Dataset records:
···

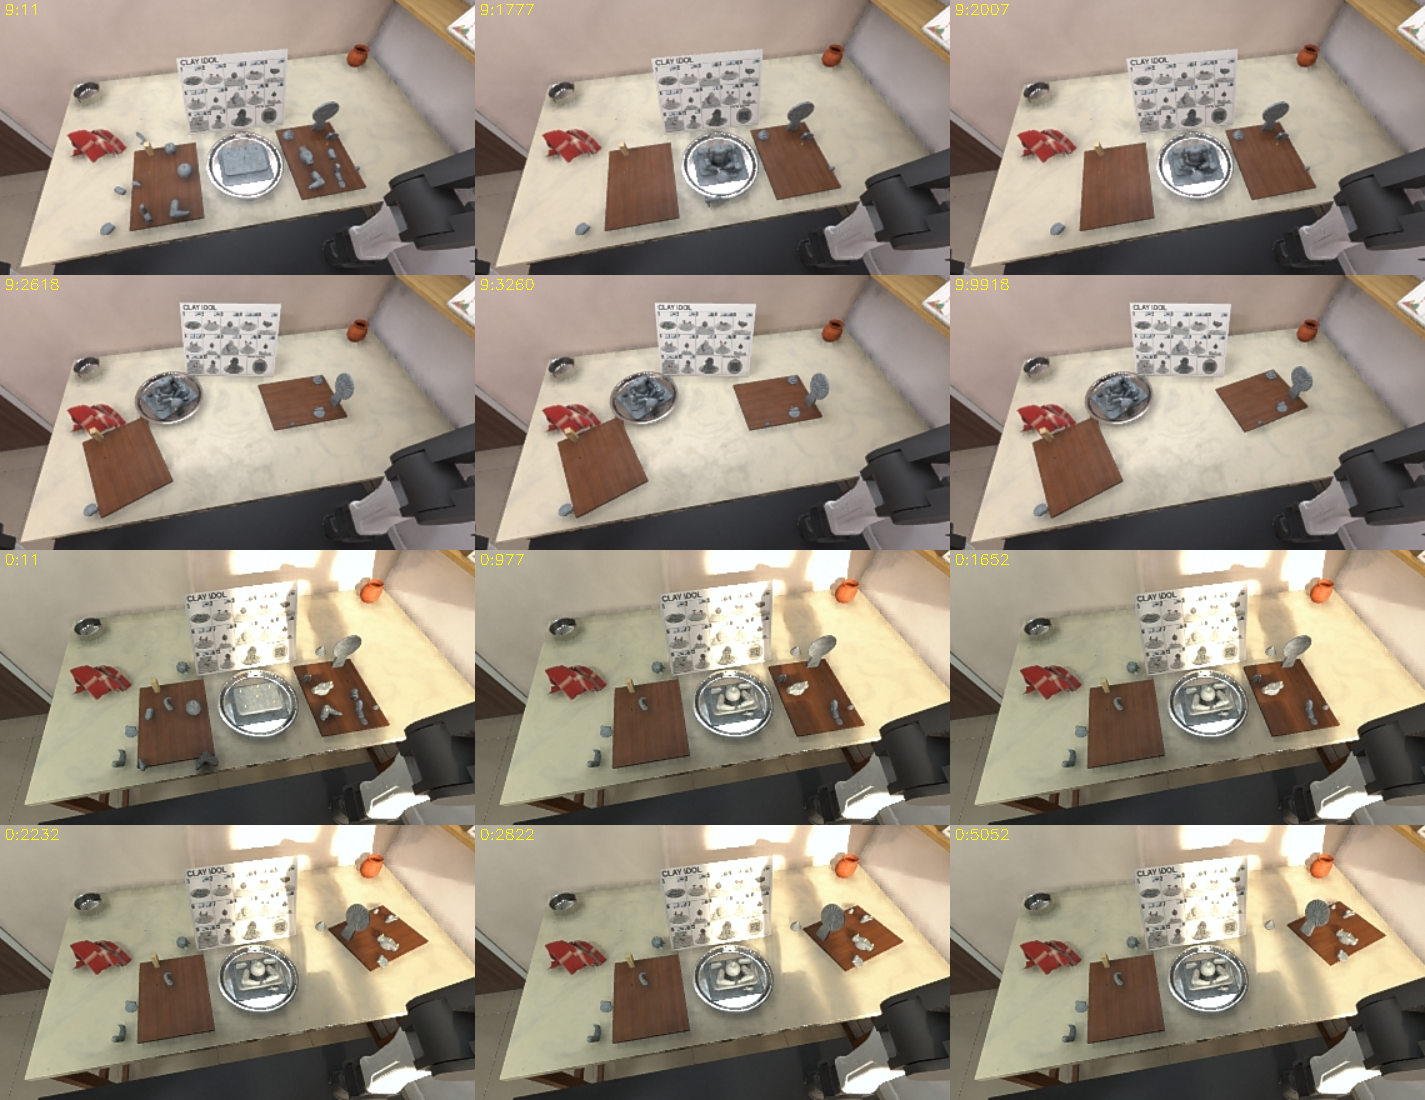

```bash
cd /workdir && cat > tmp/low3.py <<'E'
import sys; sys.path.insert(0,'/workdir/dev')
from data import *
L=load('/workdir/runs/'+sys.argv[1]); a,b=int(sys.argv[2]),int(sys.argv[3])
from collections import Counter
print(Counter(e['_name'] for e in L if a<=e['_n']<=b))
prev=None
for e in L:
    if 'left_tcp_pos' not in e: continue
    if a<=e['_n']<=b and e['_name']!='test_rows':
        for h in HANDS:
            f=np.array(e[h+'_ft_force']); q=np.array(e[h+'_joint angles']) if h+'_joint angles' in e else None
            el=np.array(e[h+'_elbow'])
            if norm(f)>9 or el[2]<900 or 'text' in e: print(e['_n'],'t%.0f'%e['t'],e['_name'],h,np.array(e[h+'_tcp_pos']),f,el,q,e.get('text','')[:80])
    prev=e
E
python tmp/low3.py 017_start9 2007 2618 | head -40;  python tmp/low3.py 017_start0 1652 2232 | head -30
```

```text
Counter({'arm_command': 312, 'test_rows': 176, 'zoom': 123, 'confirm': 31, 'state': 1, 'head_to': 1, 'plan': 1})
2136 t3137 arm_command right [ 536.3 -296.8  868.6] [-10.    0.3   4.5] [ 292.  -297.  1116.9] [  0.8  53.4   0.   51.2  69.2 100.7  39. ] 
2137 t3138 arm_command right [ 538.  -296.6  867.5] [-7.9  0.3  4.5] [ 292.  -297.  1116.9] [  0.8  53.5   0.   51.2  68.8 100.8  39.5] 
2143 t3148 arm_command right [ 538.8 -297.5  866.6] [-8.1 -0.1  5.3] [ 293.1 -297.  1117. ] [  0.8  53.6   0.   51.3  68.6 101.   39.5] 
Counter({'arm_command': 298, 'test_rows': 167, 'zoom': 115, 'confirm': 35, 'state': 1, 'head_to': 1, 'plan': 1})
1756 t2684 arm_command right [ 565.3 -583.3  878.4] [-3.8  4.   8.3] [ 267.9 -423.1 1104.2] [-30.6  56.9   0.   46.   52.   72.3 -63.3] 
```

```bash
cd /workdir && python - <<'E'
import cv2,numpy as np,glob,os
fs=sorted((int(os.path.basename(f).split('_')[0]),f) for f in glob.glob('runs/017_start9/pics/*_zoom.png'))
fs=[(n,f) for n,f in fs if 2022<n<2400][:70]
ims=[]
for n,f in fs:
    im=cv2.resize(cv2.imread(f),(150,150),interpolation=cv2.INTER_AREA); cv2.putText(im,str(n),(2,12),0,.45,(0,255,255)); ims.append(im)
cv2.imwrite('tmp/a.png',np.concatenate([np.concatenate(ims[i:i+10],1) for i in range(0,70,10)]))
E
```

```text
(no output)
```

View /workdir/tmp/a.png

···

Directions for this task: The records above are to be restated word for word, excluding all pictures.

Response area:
```bash
cd /workdir && cat > tmp/low3.py <<'E'
import sys; sys.path.insert(0,'/workdir/dev')
from data import *
L=load('/workdir/runs/'+sys.argv[1]); a,b=int(sys.argv[2]),int(sys.argv[3])
from collections import Counter
print(Counter(e['_name'] for e in L if a<=e['_n']<=b))
prev=None
for e in L:
    if 'left_tcp_pos' not in e: continue
    if a<=e['_n']<=b and e['_name']!='test_rows':
        for h in HANDS:
            f=np.array(e[h+'_ft_force']); q=np.array(e[h+'_joint angles']) if h+'_joint angles' in e else None
            el=np.array(e[h+'_elbow'])
            if norm(f)>9 or el[2]<900 or 'text' in e: print(e['_n'],'t%.0f'%e['t'],e['_name'],h,np.array(e[h+'_tcp_pos']),f,el,q,e.get('text','')[:80])
    prev=e
E
python tmp/low3.py 017_start9 2007 2618 | head -40;  python tmp/low3.py 017_start0 1652 2232 | head -30
```

```text
Counter({'arm_command': 312, 'test_rows': 176, 'zoom': 123, 'confirm': 31, 'state': 1, 'head_to': 1, 'plan': 1})
2136 t3137 arm_command right [ 536.3 -296.8  868.6] [-10.    0.3   4.5] [ 292.  -297.  1116.9] [  0.8  53.4   0.   51.2  69.2 100.7  39. ] 
2137 t3138 arm_command right [ 538.  -296.6  867.5] [-7.9  0.3  4.5] [ 292.  -297.  1116.9] [  0.8  53.5   0.   51.2  68.8 100.8  39.5] 
2143 t3148 arm_command right [ 538.8 -297.5  866.6] [-8.1 -0.1  5.3] [ 293.1 -297.  1117. ] [  0.8  53.6   0.   51.3  68.6 101.   39.5] 
Counter({'arm_command': 298, 'test_rows': 167, 'zoom': 115, 'confirm': 35, 'state': 1, 'head_to': 1, 'plan': 1})
1756 t2684 arm_command right [ 565.3 -583.3  878.4] [-3.8  4.   8.3] [ 267.9 -423.1 1104.2] [-30.6  56.9   0.   46.   52.   72.3 -63.3] 
```

```bash
cd /workdir && python - <<'E'
import cv2,numpy as np,glob,os
fs=sorted((int(os.path.basename(f).split('_')[0]),f) for f in glob.glob('runs/017_start9/pics/*_zoom.png'))
fs=[(n,f) for n,f in fs if 2022<n<2400][:70]
ims=[]
for n,f in fs:
    im=cv2.resize(cv2.imread(f),(150,150),interpolation=cv2.INTER_AREA); cv2.putText(im,str(n),(2,12),0,.45,(0,255,255)); ims.append(im)
cv2.imwrite('tmp/a.png',np.concatenate([np.concatenate(ims[i:i+10],1) for i in range(0,70,10)]))
E
```

```text
(no output)
```

View /workdir/tmp/a.png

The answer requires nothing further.